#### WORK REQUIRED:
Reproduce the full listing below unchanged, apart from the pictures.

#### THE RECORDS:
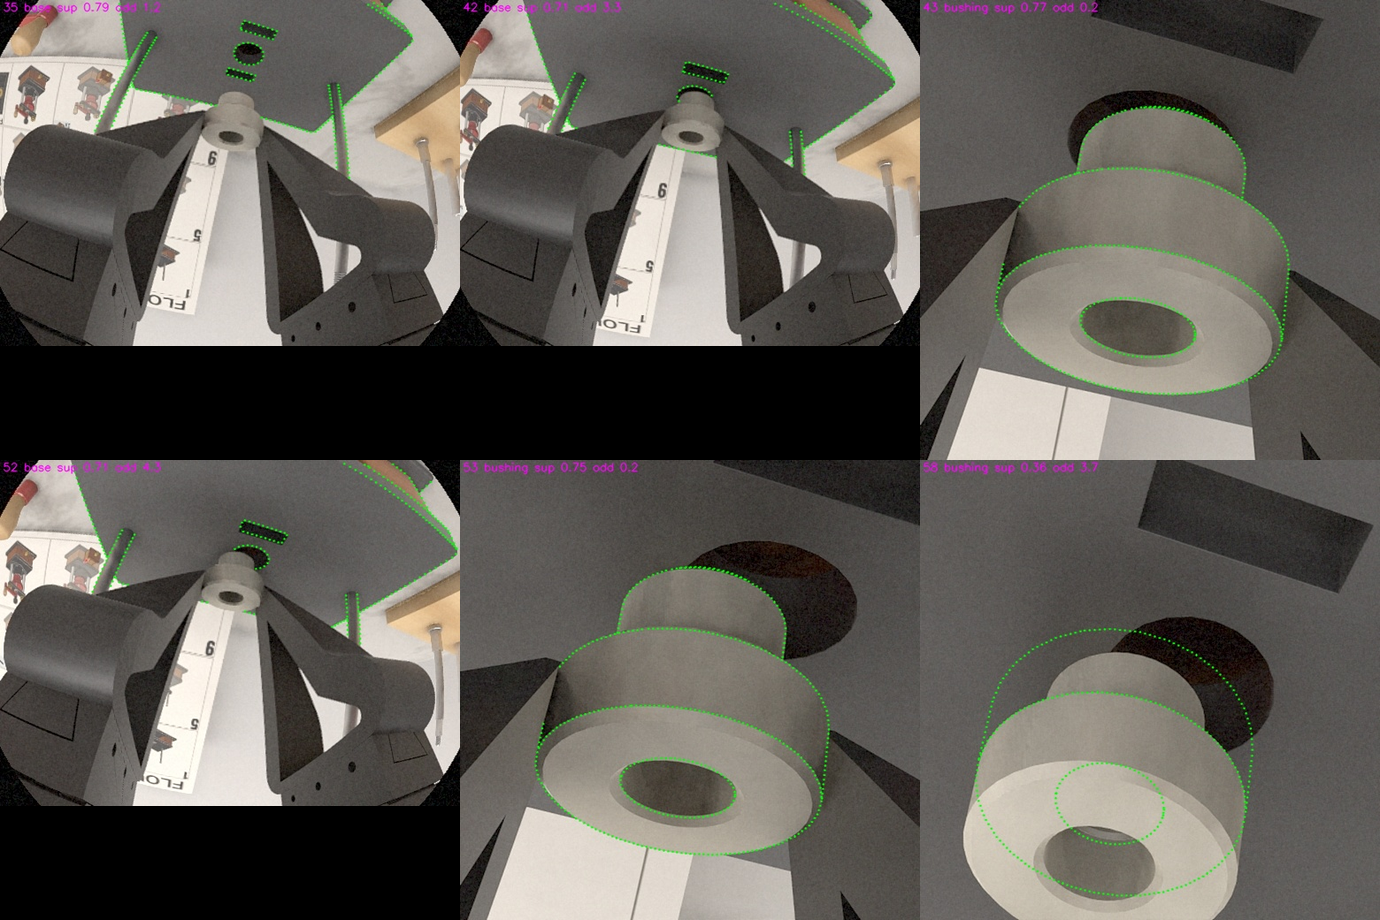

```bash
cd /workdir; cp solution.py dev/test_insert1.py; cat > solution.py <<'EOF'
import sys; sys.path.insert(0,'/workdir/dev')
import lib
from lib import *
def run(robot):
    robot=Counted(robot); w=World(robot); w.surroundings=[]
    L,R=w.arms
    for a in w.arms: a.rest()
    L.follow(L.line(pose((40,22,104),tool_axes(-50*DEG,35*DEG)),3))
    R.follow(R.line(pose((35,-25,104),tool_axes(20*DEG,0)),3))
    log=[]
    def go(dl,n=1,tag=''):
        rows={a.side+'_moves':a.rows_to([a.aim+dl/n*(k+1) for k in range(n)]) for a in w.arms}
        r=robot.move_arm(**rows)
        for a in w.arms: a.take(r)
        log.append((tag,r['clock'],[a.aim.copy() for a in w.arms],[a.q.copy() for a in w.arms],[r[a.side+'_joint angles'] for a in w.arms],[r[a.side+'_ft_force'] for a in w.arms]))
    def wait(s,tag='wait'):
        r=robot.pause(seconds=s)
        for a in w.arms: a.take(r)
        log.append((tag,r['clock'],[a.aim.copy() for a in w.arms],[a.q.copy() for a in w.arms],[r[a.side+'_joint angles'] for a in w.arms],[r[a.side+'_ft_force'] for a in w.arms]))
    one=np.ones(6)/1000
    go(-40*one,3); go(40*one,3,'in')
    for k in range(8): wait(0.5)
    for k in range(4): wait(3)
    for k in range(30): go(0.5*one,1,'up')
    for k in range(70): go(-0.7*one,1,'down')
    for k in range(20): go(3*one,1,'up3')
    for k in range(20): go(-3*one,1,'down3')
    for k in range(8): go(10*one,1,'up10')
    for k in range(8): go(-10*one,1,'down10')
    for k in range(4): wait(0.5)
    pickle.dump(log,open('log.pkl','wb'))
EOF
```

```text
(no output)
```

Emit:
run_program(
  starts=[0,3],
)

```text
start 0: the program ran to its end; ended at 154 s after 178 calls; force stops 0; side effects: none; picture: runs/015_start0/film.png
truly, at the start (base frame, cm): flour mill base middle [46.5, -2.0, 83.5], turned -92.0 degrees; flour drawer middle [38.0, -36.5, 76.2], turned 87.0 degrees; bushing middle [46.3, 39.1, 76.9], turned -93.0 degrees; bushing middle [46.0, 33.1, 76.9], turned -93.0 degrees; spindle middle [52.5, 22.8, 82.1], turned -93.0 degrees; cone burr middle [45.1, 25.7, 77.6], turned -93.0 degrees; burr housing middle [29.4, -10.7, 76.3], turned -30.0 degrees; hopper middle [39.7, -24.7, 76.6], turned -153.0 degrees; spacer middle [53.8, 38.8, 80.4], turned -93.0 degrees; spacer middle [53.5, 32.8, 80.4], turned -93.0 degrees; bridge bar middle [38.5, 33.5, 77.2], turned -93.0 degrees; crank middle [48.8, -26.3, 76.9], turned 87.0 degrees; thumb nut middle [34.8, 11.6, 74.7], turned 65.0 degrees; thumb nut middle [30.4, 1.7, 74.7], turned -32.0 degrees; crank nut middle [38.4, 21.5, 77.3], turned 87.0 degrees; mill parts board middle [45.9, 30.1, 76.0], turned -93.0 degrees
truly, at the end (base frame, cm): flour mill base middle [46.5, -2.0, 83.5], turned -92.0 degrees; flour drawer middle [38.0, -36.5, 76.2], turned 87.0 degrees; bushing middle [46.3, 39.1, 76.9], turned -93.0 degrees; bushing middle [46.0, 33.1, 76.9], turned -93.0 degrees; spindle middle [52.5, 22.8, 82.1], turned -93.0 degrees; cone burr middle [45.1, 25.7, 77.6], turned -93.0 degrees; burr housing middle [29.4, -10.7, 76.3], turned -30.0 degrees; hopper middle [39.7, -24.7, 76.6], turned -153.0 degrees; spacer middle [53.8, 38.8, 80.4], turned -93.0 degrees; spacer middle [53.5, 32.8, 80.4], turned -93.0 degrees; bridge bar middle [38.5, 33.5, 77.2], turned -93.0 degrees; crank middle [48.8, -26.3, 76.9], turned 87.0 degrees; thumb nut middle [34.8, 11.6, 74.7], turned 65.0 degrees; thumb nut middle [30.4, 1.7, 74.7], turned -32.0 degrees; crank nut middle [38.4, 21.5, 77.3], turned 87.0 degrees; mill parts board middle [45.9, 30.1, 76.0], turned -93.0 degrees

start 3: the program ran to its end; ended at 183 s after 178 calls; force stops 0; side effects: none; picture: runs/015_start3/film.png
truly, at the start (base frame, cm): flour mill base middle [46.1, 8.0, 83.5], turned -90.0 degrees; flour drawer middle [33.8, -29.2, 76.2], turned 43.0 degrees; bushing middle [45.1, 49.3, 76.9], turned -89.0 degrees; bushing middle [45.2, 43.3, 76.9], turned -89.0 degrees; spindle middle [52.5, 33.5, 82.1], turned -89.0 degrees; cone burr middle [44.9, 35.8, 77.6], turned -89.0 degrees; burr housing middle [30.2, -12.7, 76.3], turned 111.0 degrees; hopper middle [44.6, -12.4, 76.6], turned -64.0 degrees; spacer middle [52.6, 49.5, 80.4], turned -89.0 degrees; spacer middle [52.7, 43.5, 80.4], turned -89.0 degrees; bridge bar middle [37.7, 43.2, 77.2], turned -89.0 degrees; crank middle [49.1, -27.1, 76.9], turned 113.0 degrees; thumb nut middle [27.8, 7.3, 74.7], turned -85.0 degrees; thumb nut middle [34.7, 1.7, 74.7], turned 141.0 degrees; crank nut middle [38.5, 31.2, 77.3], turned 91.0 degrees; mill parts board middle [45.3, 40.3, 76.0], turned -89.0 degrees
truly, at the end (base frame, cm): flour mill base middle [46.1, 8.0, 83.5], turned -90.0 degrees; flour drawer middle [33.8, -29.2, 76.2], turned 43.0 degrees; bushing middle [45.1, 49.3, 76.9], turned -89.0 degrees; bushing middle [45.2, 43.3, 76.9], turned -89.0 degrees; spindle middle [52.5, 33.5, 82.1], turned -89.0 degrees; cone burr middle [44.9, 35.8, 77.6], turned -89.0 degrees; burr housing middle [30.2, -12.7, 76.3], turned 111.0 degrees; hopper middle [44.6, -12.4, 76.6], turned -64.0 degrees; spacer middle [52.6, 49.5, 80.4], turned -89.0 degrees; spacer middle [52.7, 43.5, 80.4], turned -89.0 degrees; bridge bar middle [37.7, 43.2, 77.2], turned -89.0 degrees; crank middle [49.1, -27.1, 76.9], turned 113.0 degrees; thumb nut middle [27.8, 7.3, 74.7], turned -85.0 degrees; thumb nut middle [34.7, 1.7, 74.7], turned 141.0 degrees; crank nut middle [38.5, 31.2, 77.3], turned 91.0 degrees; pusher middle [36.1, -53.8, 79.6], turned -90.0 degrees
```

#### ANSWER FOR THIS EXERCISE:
```bash
cd /workdir; cp solution.py dev/test_insert1.py; cat > solution.py <<'EOF'
import sys; sys.path.insert(0,'/workdir/dev')
import lib
from lib import *
def run(robot):
    robot=Counted(robot); w=World(robot); w.surroundings=[]
    L,R=w.arms
    for a in w.arms: a.rest()
    L.follow(L.line(pose((40,22,104),tool_axes(-50*DEG,35*DEG)),3))
    R.follow(R.line(pose((35,-25,104),tool_axes(20*DEG,0)),3))
    log=[]
    def go(dl,n=1,tag=''):
        rows={a.side+'_moves':a.rows_to([a.aim+dl/n*(k+1) for k in range(n)]) for a in w.arms}
        r=robot.move_arm(**rows)
        for a in w.arms: a.take(r)
        log.append((tag,r['clock'],[a.aim.copy() for a in w.arms],[a.q.copy() for a in w.arms],[r[a.side+'_joint angles'] for a in w.arms],[r[a.side+'_ft_force'] for a in w.arms]))
    def wait(s,tag='wait'):
        r=robot.pause(seconds=s)
        for a in w.arms: a.take(r)
        log.append((tag,r['clock'],[a.aim.copy() for a in w.arms],[a.q.copy() for a in w.arms],[r[a.side+'_joint angles'] for a in w.arms],[r[a.side+'_ft_force'] for a in w.arms]))
    one=np.ones(6)/1000
    go(-40*one,3); go(40*one,3,'in')
    for k in range(8): wait(0.5)
    for k in range(4): wait(3)
    for k in range(30): go(0.5*one,1,'up')
    for k in range(70): go(-0.7*one,1,'down')
    for k in range(20): go(3*one,1,'up3')
    for k in range(20): go(-3*one,1,'down3')
    for k in range(8): go(10*one,1,'up10')
    for k in range(8): go(-10*one,1,'down10')
    for k in range(4): wait(0.5)
    pickle.dump(log,open('log.pkl','wb'))
EOF
```

```text
(no output)
```

Emit:
run_program(
  starts=[0,3],
)

```text
start 0: the program ran to its end; ended at 154 s after 178 calls; force stops 0; side effects: none; picture: runs/015_start0/film.png
truly, at the start (base frame, cm): flour mill base middle [46.5, -2.0, 83.5], turned -92.0 degrees; flour drawer middle [38.0, -36.5, 76.2], turned 87.0 degrees; bushing middle [46.3, 39.1, 76.9], turned -93.0 degrees; bushing middle [46.0, 33.1, 76.9], turned -93.0 degrees; spindle middle [52.5, 22.8, 82.1], turned -93.0 degrees; cone burr middle [45.1, 25.7, 77.6], turned -93.0 degrees; burr housing middle [29.4, -10.7, 76.3], turned -30.0 degrees; hopper middle [39.7, -24.7, 76.6], turned -153.0 degrees; spacer middle [53.8, 38.8, 80.4], turned -93.0 degrees; spacer middle [53.5, 32.8, 80.4], turned -93.0 degrees; bridge bar middle [38.5, 33.5, 77.2], turned -93.0 degrees; crank middle [48.8, -26.3, 76.9], turned 87.0 degrees; thumb nut middle [34.8, 11.6, 74.7], turned 65.0 degrees; thumb nut middle [30.4, 1.7, 74.7], turned -32.0 degrees; crank nut middle [38.4, 21.5, 77.3], turned 87.0 degrees; mill parts board middle [45.9, 30.1, 76.0], turned -93.0 degrees
truly, at the end (base frame, cm): flour mill base middle [46.5, -2.0, 83.5], turned -92.0 degrees; flour drawer middle [38.0, -36.5, 76.2], turned 87.0 degrees; bushing middle [46.3, 39.1, 76.9], turned -93.0 degrees; bushing middle [46.0, 33.1, 76.9], turned -93.0 degrees; spindle middle [52.5, 22.8, 82.1], turned -93.0 degrees; cone burr middle [45.1, 25.7, 77.6], turned -93.0 degrees; burr housing middle [29.4, -10.7, 76.3], turned -30.0 degrees; hopper middle [39.7, -24.7, 76.6], turned -153.0 degrees; spacer middle [53.8, 38.8, 80.4], turned -93.0 degrees; spacer middle [53.5, 32.8, 80.4], turned -93.0 degrees; bridge bar middle [38.5, 33.5, 77.2], turned -93.0 degrees; crank middle [48.8, -26.3, 76.9], turned 87.0 degrees; thumb nut middle [34.8, 11.6, 74.7], turned 65.0 degrees; thumb nut middle [30.4, 1.7, 74.7], turned -32.0 degrees; crank nut middle [38.4, 21.5, 77.3], turned 87.0 degrees; mill parts board middle [45.9, 30.1, 76.0], turned -93.0 degrees

start 3: the program ran to its end; ended at 183 s after 178 calls; force stops 0; side effects: none; picture: runs/015_start3/film.png
truly, at the start (base frame, cm): flour mill base middle [46.1, 8.0, 83.5], turned -90.0 degrees; flour drawer middle [33.8, -29.2, 76.2], turned 43.0 degrees; bushing middle [45.1, 49.3, 76.9], turned -89.0 degrees; bushing middle [45.2, 43.3, 76.9], turned -89.0 degrees; spindle middle [52.5, 33.5, 82.1], turned -89.0 degrees; cone burr middle [44.9, 35.8, 77.6], turned -89.0 degrees; burr housing middle [30.2, -12.7, 76.3], turned 111.0 degrees; hopper middle [44.6, -12.4, 76.6], turned -64.0 degrees; spacer middle [52.6, 49.5, 80.4], turned -89.0 degrees; spacer middle [52.7, 43.5, 80.4], turned -89.0 degrees; bridge bar middle [37.7, 43.2, 77.2], turned -89.0 degrees; crank middle [49.1, -27.1, 76.9], turned 113.0 degrees; thumb nut middle [27.8, 7.3, 74.7], turned -85.0 degrees; thumb nut middle [34.7, 1.7, 74.7], turned 141.0 degrees; crank nut middle [38.5, 31.2, 77.3], turned 91.0 degrees; mill parts board middle [45.3, 40.3, 76.0], turned -89.0 degrees
truly, at the end (base frame, cm): flour mill base middle [46.1, 8.0, 83.5], turned -90.0 degrees; flour drawer middle [33.8, -29.2, 76.2], turned 43.0 degrees; bushing middle [45.1, 49.3, 76.9], turned -89.0 degrees; bushing middle [45.2, 43.3, 76.9], turned -89.0 degrees; spindle middle [52.5, 33.5, 82.1], turned -89.0 degrees; cone burr middle [44.9, 35.8, 77.6], turned -89.0 degrees; burr housing middle [30.2, -12.7, 76.3], turned 111.0 degrees; hopper middle [44.6, -12.4, 76.6], turned -64.0 degrees; spacer middle [52.6, 49.5, 80.4], turned -89.0 degrees; spacer middle [52.7, 43.5, 80.4], turned -89.0 degrees; bridge bar middle [37.7, 43.2, 77.2], turned -89.0 degrees; crank middle [49.1, -27.1, 76.9], turned 113.0 degrees; thumb nut middle [27.8, 7.3, 74.7], turned -85.0 degrees; thumb nut middle [34.7, 1.7, 74.7], turned 141.0 degrees; crank nut middle [38.5, 31.2, 77.3], turned 91.0 degrees; pusher middle [36.1, -53.8, 79.6], turned -90.0 degrees
```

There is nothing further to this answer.